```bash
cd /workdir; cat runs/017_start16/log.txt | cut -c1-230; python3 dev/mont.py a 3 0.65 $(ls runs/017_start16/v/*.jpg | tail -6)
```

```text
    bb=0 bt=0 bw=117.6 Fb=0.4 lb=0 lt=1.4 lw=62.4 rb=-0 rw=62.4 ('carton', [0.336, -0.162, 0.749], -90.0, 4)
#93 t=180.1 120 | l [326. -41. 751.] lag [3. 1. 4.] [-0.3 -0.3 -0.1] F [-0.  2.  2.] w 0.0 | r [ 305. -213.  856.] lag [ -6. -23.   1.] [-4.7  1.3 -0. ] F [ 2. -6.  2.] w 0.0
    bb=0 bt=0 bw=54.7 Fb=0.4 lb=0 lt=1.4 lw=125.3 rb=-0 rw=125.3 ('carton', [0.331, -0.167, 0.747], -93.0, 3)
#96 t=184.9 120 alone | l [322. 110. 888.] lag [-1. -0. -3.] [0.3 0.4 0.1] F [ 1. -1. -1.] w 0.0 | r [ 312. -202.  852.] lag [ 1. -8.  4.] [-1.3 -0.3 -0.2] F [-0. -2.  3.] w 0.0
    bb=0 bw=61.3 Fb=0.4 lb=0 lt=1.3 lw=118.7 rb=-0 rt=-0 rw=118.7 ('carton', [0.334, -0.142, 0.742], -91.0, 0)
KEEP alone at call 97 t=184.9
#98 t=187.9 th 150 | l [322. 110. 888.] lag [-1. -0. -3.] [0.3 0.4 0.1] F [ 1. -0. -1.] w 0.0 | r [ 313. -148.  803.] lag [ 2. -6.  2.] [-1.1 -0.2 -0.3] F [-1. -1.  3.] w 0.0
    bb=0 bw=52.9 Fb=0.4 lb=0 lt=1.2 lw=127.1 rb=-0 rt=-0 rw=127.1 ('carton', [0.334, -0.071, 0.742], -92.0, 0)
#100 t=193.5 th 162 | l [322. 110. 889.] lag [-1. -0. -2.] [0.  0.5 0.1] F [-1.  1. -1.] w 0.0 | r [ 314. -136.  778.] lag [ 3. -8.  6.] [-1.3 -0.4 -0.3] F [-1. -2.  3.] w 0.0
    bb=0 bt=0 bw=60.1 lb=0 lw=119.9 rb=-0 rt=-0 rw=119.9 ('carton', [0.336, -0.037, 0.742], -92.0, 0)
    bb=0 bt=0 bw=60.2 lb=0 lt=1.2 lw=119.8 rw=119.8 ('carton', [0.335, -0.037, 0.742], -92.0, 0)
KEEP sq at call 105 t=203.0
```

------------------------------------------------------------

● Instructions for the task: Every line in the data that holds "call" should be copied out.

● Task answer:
KEEP alone at call 97 t=184.9
KEEP sq at call 105 t=203.0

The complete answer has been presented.